Since they like flourescent lights, have you tried using a bug zapper for those that prefer to explore inside the house instead of outside? Maybe that would be too noisy and smoky. The nest has got to have access to the outdoors as well as indoors so once you locate it you may try attacking it from outside, but not until you're sure they can't all flee in the indoor direction. If you think it's the old dryer duct, have you checked from outside to see if there's anybody coming and going out of it? I'd say wait for winter cold to kill them off but it seems they've found a spot where they'll be able to stay warm. I just hooked up a new dryer and had a choice of the active vent or a decommissioned one. The old one had been blocked off by a tuna can, which fit perfectly in the duct. Maybe if you block it off that way, they won't be able to get inside anymore.

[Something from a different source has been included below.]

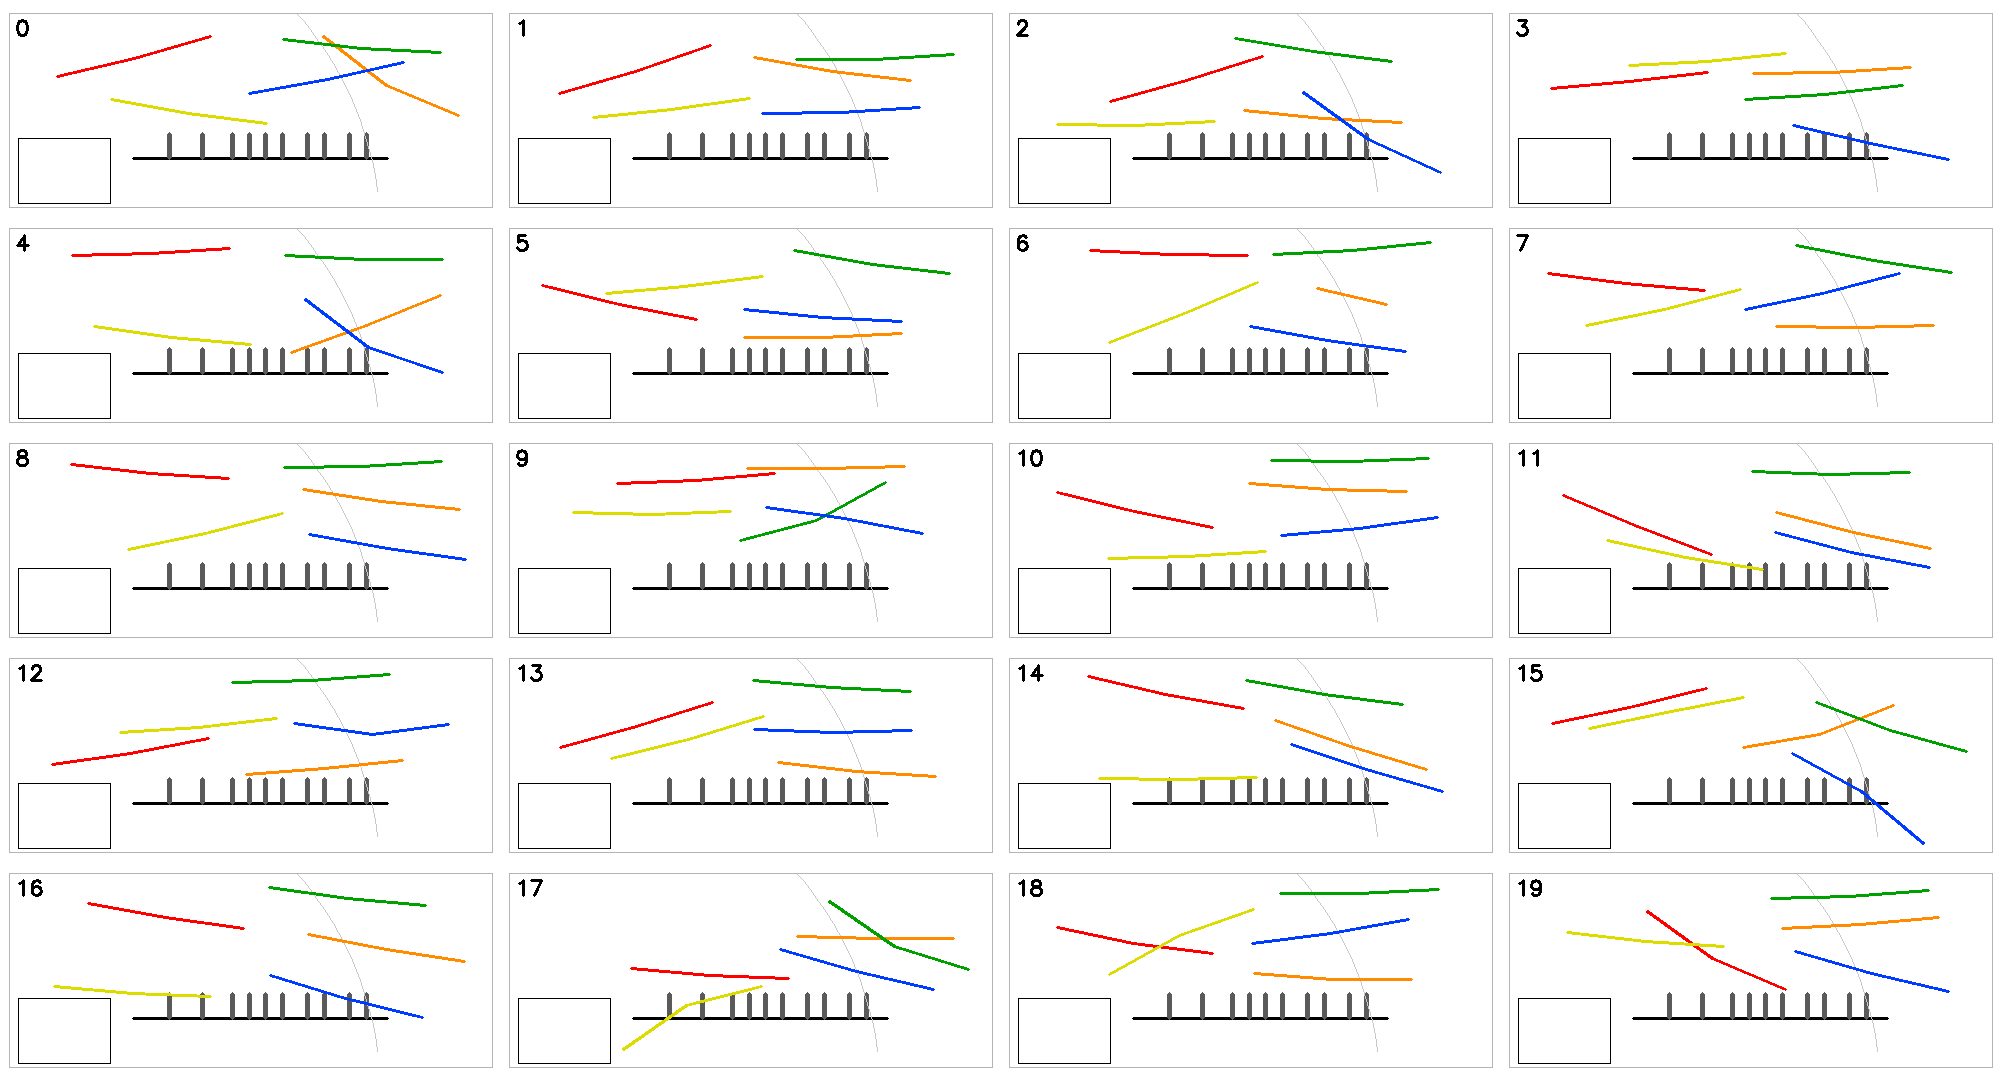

Meanwhile, the vacuum method seems like a good one to me. I find it very satisfying to suck up any insect I don't want in my house but that I don't want to annoy either.
 
I think we had a thread here fairly recently, discussing how the simple act of vacuuming kills fleas. It is thought to disrupt their exoskeletons enough to kill them. Probably the wasps are just as vulnerable, if not more so.

Yes, I would look all around the house outside, look for wasps flying and landing on the house. Then look to where they crawl - it's probably to the entrance to their nest. Then try to find where they might be getting from the nest indoors, and plug that up first. You can try to spray some wasp killer into the nest entrance, but if it's like my incident, it might not be a direct show and you'll have to get creative like I did: drilling holes and using a small tube to shoot the insecticide directly into the nest in the wall or ceiling cavity.

As I recall, yellow jackets can overwinter in burrows. The queens certainly do, and even if the rest of the hive dies off in the cold, the queens repopulate the nest in short order each spring. This is why it is helpful to set out the yellow jacket traps as soon as winter ends - to catch the queens before they repopulate the nest again.